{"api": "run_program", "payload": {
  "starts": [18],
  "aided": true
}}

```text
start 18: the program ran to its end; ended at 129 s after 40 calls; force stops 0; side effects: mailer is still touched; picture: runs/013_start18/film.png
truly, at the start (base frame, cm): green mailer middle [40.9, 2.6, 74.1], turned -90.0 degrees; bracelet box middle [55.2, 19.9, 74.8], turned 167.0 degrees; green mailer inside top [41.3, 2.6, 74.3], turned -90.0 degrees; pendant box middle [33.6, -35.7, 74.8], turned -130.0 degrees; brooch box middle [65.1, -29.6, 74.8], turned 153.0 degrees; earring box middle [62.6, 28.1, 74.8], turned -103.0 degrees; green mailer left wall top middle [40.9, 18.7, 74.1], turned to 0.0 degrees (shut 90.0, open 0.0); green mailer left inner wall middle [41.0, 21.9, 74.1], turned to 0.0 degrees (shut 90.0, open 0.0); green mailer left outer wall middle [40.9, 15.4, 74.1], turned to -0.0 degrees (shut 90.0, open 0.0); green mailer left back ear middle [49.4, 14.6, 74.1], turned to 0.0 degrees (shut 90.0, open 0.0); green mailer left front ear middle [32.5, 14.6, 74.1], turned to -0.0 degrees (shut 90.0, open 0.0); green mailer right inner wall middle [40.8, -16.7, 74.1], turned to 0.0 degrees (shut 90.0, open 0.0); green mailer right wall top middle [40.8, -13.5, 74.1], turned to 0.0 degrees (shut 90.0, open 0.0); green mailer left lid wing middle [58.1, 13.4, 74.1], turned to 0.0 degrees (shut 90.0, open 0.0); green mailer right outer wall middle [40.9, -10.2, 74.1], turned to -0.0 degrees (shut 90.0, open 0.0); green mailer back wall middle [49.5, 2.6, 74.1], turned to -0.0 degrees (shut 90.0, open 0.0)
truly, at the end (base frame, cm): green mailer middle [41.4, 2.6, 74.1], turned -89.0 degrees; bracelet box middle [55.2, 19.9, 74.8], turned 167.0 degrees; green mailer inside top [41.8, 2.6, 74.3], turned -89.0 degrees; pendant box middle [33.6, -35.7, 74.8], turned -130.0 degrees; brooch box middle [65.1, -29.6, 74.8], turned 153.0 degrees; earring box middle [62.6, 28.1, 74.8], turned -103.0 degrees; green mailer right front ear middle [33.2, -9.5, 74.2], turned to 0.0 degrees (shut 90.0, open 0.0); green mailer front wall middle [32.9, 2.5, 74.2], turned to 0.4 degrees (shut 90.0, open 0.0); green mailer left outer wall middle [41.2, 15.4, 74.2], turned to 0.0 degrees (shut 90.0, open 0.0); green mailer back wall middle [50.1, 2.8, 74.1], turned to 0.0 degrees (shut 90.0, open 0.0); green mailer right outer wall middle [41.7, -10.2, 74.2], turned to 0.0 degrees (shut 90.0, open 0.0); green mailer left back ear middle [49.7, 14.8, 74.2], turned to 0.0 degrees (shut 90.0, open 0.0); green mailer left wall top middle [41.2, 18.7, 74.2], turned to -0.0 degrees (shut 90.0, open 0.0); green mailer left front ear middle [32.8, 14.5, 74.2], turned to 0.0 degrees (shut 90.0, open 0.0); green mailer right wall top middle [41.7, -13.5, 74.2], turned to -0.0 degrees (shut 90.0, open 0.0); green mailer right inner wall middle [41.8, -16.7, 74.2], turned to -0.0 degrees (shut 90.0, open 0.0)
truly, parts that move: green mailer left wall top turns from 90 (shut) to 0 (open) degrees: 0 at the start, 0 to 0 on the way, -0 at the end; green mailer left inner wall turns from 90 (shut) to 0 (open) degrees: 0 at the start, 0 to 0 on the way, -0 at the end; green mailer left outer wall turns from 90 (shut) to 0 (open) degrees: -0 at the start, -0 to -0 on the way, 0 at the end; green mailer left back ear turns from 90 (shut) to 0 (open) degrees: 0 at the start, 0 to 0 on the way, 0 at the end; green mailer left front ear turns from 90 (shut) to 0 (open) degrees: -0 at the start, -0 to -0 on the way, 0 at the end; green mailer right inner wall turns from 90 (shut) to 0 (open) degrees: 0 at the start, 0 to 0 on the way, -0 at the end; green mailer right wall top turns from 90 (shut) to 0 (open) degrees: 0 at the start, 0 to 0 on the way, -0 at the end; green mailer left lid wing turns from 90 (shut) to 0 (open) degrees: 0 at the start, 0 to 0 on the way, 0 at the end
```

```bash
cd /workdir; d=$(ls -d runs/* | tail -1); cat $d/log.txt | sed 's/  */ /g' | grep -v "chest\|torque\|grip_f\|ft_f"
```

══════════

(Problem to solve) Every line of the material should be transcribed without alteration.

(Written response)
{"api": "run_program", "payload": {
  "starts": [18],
  "aided": true
}}

```text
start 18: the program ran to its end; ended at 129 s after 40 calls; force stops 0; side effects: mailer is still touched; picture: runs/013_start18/film.png
truly, at the start (base frame, cm): green mailer middle [40.9, 2.6, 74.1], turned -90.0 degrees; bracelet box middle [55.2, 19.9, 74.8], turned 167.0 degrees; green mailer inside top [41.3, 2.6, 74.3], turned -90.0 degrees; pendant box middle [33.6, -35.7, 74.8], turned -130.0 degrees; brooch box middle [65.1, -29.6, 74.8], turned 153.0 degrees; earring box middle [62.6, 28.1, 74.8], turned -103.0 degrees; green mailer left wall top middle [40.9, 18.7, 74.1], turned to 0.0 degrees (shut 90.0, open 0.0); green mailer left inner wall middle [41.0, 21.9, 74.1], turned to 0.0 degrees (shut 90.0, open 0.0); green mailer left outer wall middle [40.9, 15.4, 74.1], turned to -0.0 degrees (shut 90.0, open 0.0); green mailer left back ear middle [49.4, 14.6, 74.1], turned to 0.0 degrees (shut 90.0, open 0.0); green mailer left front ear middle [32.5, 14.6, 74.1], turned to -0.0 degrees (shut 90.0, open 0.0); green mailer right inner wall middle [40.8, -16.7, 74.1], turned to 0.0 degrees (shut 90.0, open 0.0); green mailer right wall top middle [40.8, -13.5, 74.1], turned to 0.0 degrees (shut 90.0, open 0.0); green mailer left lid wing middle [58.1, 13.4, 74.1], turned to 0.0 degrees (shut 90.0, open 0.0); green mailer right outer wall middle [40.9, -10.2, 74.1], turned to -0.0 degrees (shut 90.0, open 0.0); green mailer back wall middle [49.5, 2.6, 74.1], turned to -0.0 degrees (shut 90.0, open 0.0)
truly, at the end (base frame, cm): green mailer middle [41.4, 2.6, 74.1], turned -89.0 degrees; bracelet box middle [55.2, 19.9, 74.8], turned 167.0 degrees; green mailer inside top [41.8, 2.6, 74.3], turned -89.0 degrees; pendant box middle [33.6, -35.7, 74.8], turned -130.0 degrees; brooch box middle [65.1, -29.6, 74.8], turned 153.0 degrees; earring box middle [62.6, 28.1, 74.8], turned -103.0 degrees; green mailer right front ear middle [33.2, -9.5, 74.2], turned to 0.0 degrees (shut 90.0, open 0.0); green mailer front wall middle [32.9, 2.5, 74.2], turned to 0.4 degrees (shut 90.0, open 0.0); green mailer left outer wall middle [41.2, 15.4, 74.2], turned to 0.0 degrees (shut 90.0, open 0.0); green mailer back wall middle [50.1, 2.8, 74.1], turned to 0.0 degrees (shut 90.0, open 0.0); green mailer right outer wall middle [41.7, -10.2, 74.2], turned to 0.0 degrees (shut 90.0, open 0.0); green mailer left back ear middle [49.7, 14.8, 74.2], turned to 0.0 degrees (shut 90.0, open 0.0); green mailer left wall top middle [41.2, 18.7, 74.2], turned to -0.0 degrees (shut 90.0, open 0.0); green mailer left front ear middle [32.8, 14.5, 74.2], turned to 0.0 degrees (shut 90.0, open 0.0); green mailer right wall top middle [41.7, -13.5, 74.2], turned to -0.0 degrees (shut 90.0, open 0.0); green mailer right inner wall middle [41.8, -16.7, 74.2], turned to -0.0 degrees (shut 90.0, open 0.0)
truly, parts that move: green mailer left wall top turns from 90 (shut) to 0 (open) degrees: 0 at the start, 0 to 0 on the way, -0 at the end; green mailer left inner wall turns from 90 (shut) to 0 (open) degrees: 0 at the start, 0 to 0 on the way, -0 at the end; green mailer left outer wall turns from 90 (shut) to 0 (open) degrees: -0 at the start, -0 to -0 on the way, 0 at the end; green mailer left back ear turns from 90 (shut) to 0 (open) degrees: 0 at the start, 0 to 0 on the way, 0 at the end; green mailer left front ear turns from 90 (shut) to 0 (open) degrees: -0 at the start, -0 to -0 on the way, 0 at the end; green mailer right inner wall turns from 90 (shut) to 0 (open) degrees: 0 at the start, 0 to 0 on the way, -0 at the end; green mailer right wall top turns from 90 (shut) to 0 (open) degrees: 0 at the start, 0 to 0 on the way, -0 at the end; green mailer left lid wing turns from 90 (shut) to 0 (open) degrees: 0 at the start, 0 to 0 on the way, 0 at the end
```

```bash
cd /workdir; d=$(ls -d runs/* | tail -1); cat $d/log.txt | sed 's/  */ /g' | grep -v "chest\|torque\|grip_f\|ft_f"
```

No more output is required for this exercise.